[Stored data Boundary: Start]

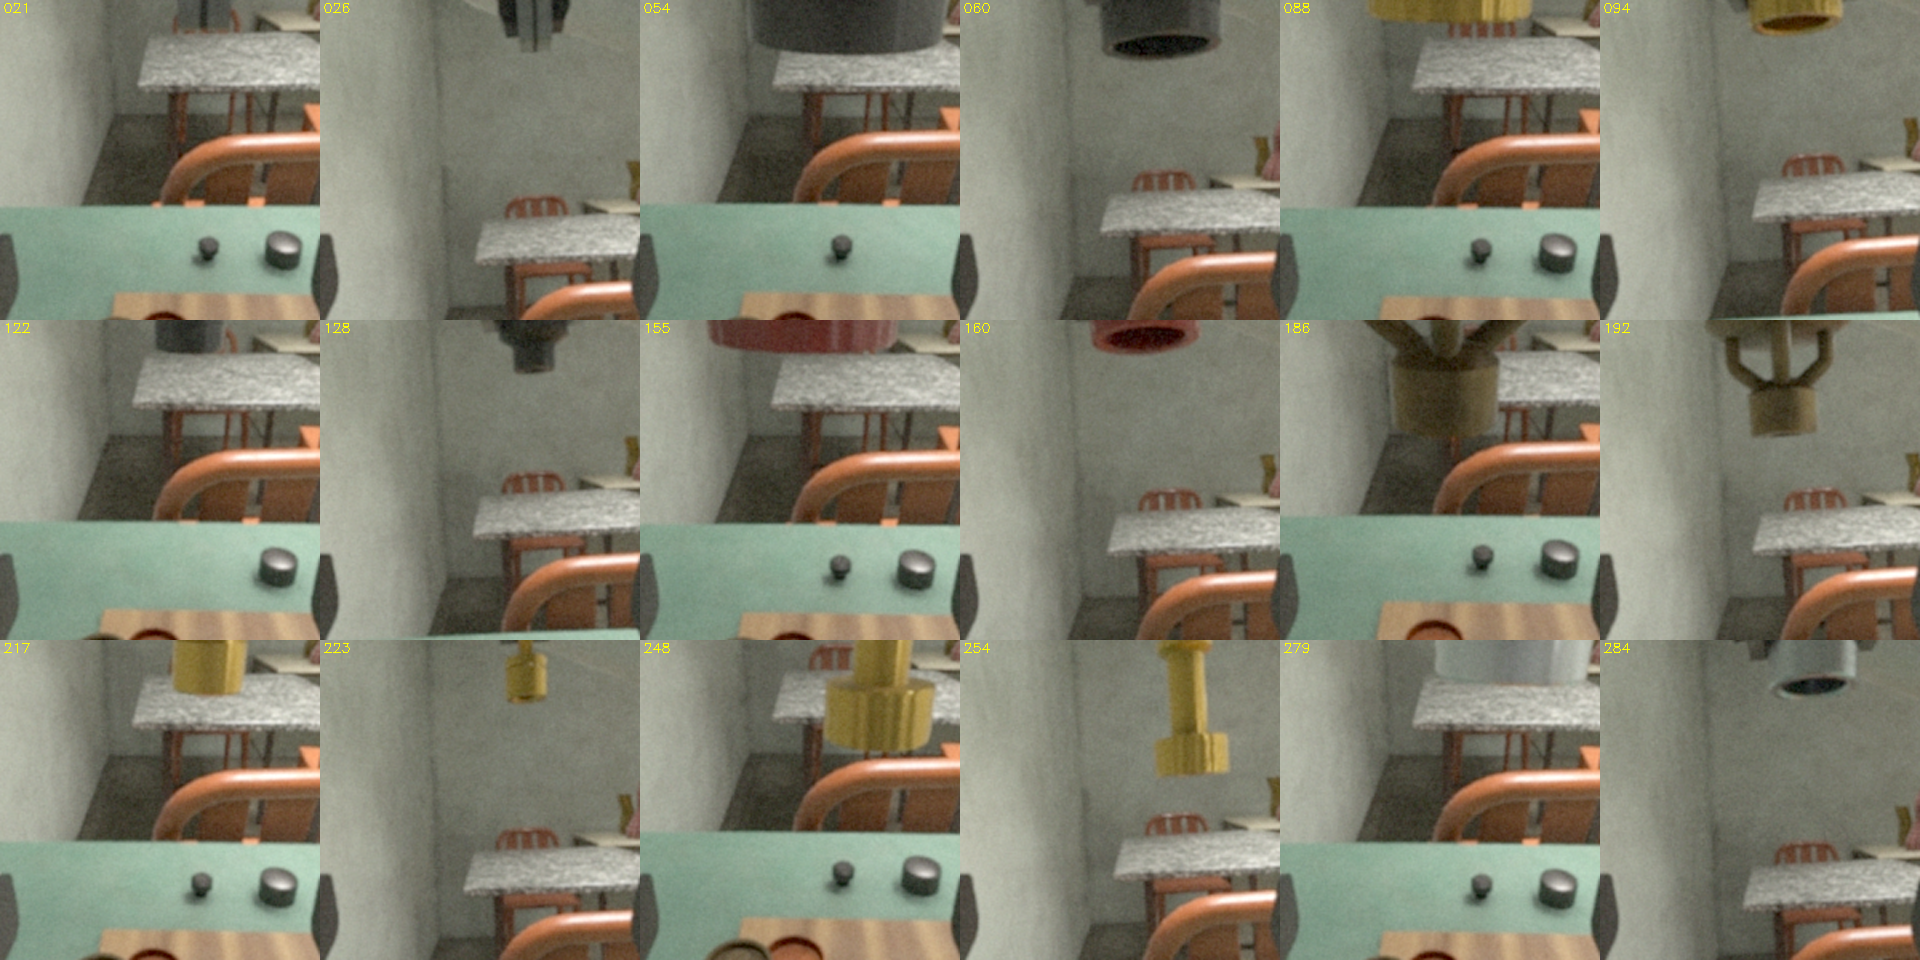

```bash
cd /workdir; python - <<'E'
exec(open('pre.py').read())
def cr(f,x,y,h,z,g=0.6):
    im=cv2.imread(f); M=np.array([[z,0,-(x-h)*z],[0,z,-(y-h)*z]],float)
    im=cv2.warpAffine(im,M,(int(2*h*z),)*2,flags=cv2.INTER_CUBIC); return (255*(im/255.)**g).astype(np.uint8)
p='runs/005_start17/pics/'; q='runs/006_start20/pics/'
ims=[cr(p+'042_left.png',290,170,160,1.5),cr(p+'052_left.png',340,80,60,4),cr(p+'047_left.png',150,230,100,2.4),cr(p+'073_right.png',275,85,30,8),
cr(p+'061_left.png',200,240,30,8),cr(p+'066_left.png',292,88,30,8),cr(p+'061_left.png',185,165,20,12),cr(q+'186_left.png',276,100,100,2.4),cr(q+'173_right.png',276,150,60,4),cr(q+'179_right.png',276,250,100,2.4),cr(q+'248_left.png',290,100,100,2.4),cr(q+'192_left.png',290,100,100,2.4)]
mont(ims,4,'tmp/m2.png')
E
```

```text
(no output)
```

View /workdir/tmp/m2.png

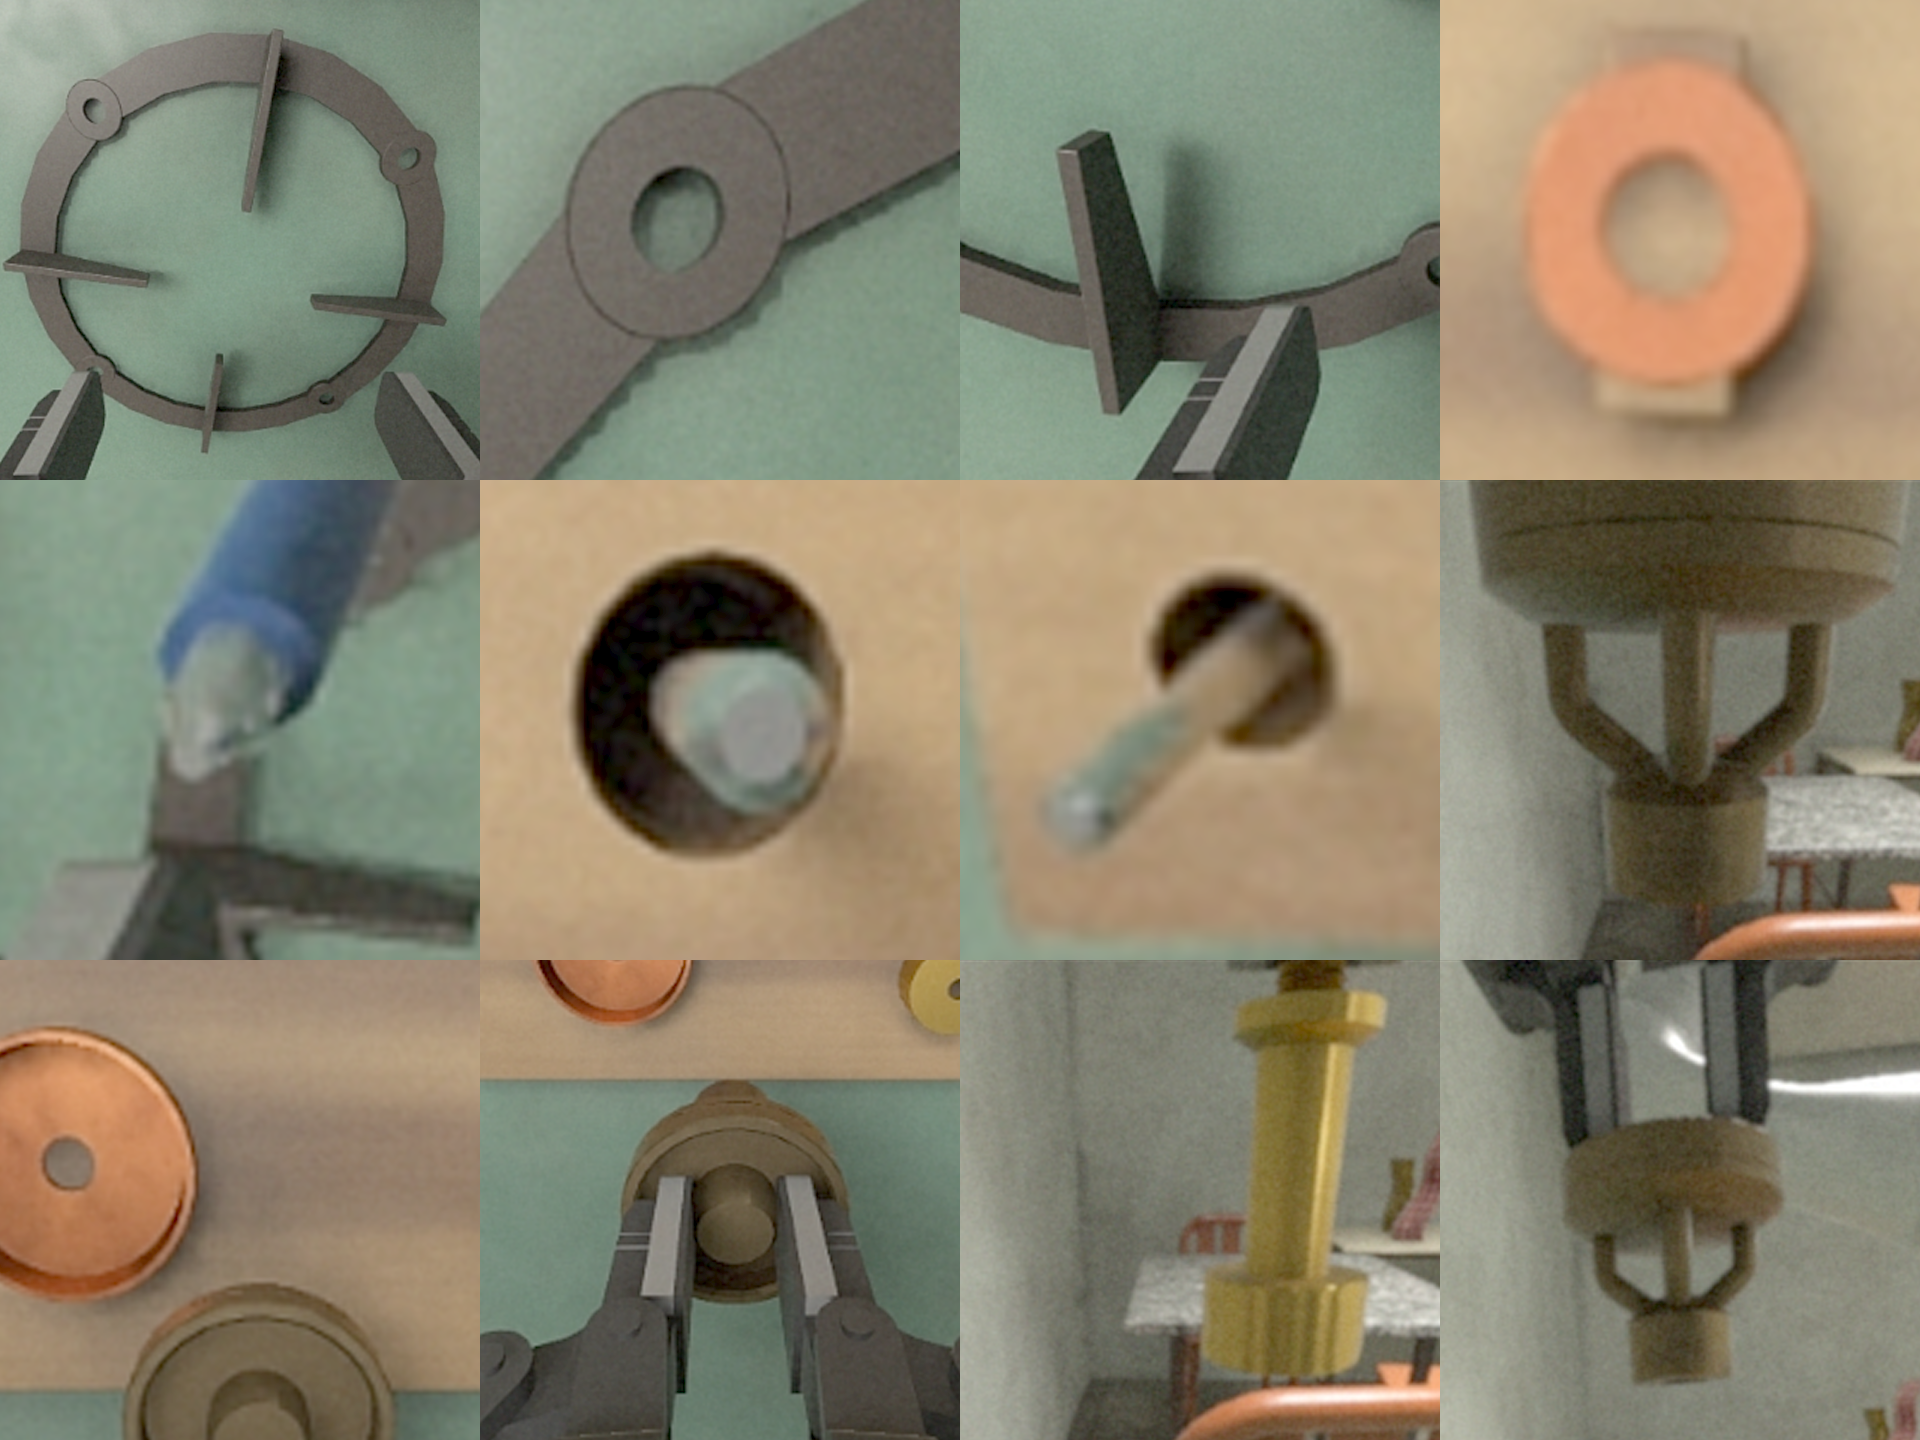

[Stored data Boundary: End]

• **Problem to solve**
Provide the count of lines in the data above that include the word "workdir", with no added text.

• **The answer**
2